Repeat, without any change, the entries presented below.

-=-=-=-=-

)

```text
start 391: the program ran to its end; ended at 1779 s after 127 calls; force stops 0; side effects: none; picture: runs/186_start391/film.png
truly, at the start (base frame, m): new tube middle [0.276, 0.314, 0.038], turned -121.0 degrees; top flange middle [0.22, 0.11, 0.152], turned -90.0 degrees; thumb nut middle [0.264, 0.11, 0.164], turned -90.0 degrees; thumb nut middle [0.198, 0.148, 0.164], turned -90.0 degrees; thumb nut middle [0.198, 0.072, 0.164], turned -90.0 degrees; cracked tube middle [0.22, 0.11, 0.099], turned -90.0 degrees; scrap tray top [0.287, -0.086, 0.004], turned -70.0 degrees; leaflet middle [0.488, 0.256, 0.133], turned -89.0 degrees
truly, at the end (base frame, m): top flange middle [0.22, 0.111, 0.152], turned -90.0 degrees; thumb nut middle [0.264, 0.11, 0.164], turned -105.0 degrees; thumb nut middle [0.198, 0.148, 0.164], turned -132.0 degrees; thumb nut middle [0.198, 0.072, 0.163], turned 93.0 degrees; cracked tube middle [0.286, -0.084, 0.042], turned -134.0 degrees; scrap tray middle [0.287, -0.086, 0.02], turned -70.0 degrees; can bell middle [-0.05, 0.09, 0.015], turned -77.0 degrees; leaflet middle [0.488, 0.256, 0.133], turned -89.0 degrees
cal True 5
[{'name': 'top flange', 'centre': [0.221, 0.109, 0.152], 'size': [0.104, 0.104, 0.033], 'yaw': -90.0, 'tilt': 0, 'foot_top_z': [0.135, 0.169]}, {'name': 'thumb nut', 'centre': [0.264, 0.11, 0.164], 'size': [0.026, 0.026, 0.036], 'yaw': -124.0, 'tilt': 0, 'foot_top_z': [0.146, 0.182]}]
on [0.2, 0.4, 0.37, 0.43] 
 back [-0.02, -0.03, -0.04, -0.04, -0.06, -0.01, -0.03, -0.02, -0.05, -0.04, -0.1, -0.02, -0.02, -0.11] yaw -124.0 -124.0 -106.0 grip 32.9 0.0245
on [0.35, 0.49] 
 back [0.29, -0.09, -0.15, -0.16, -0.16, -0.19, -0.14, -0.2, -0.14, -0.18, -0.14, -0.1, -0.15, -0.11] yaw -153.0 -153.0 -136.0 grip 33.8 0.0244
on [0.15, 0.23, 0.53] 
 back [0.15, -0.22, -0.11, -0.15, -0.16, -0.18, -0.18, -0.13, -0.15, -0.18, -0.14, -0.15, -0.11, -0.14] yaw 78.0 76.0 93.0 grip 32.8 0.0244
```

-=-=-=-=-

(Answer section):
)

```text
start 391: the program ran to its end; ended at 1779 s after 127 calls; force stops 0; side effects: none; picture: runs/186_start391/film.png
truly, at the start (base frame, m): new tube middle [0.276, 0.314, 0.038], turned -121.0 degrees; top flange middle [0.22, 0.11, 0.152], turned -90.0 degrees; thumb nut middle [0.264, 0.11, 0.164], turned -90.0 degrees; thumb nut middle [0.198, 0.148, 0.164], turned -90.0 degrees; thumb nut middle [0.198, 0.072, 0.164], turned -90.0 degrees; cracked tube middle [0.22, 0.11, 0.099], turned -90.0 degrees; scrap tray top [0.287, -0.086, 0.004], turned -70.0 degrees; leaflet middle [0.488, 0.256, 0.133], turned -89.0 degrees
truly, at the end (base frame, m): top flange middle [0.22, 0.111, 0.152], turned -90.0 degrees; thumb nut middle [0.264, 0.11, 0.164], turned -105.0 degrees; thumb nut middle [0.198, 0.148, 0.164], turned -132.0 degrees; thumb nut middle [0.198, 0.072, 0.163], turned 93.0 degrees; cracked tube middle [0.286, -0.084, 0.042], turned -134.0 degrees; scrap tray middle [0.287, -0.086, 0.02], turned -70.0 degrees; can bell middle [-0.05, 0.09, 0.015], turned -77.0 degrees; leaflet middle [0.488, 0.256, 0.133], turned -89.0 degrees
cal True 5
[{'name': 'top flange', 'centre': [0.221, 0.109, 0.152], 'size': [0.104, 0.104, 0.033], 'yaw': -90.0, 'tilt': 0, 'foot_top_z': [0.135, 0.169]}, {'name': 'thumb nut', 'centre': [0.264, 0.11, 0.164], 'size': [0.026, 0.026, 0.036], 'yaw': -124.0, 'tilt': 0, 'foot_top_z': [0.146, 0.182]}]
on [0.2, 0.4, 0.37, 0.43] 
 back [-0.02, -0.03, -0.04, -0.04, -0.06, -0.01, -0.03, -0.02, -0.05, -0.04, -0.1, -0.02, -0.02, -0.11] yaw -124.0 -124.0 -106.0 grip 32.9 0.0245
on [0.35, 0.49] 
 back [0.29, -0.09, -0.15, -0.16, -0.16, -0.19, -0.14, -0.2, -0.14, -0.18, -0.14, -0.1, -0.15, -0.11] yaw -153.0 -153.0 -136.0 grip 33.8 0.0244
on [0.15, 0.23, 0.53] 
 back [0.15, -0.22, -0.11, -0.15, -0.16, -0.18, -0.18, -0.13, -0.15, -0.18, -0.14, -0.15, -0.11, -0.14] yaw 78.0 76.0 93.0 grip 32.8 0.0244
```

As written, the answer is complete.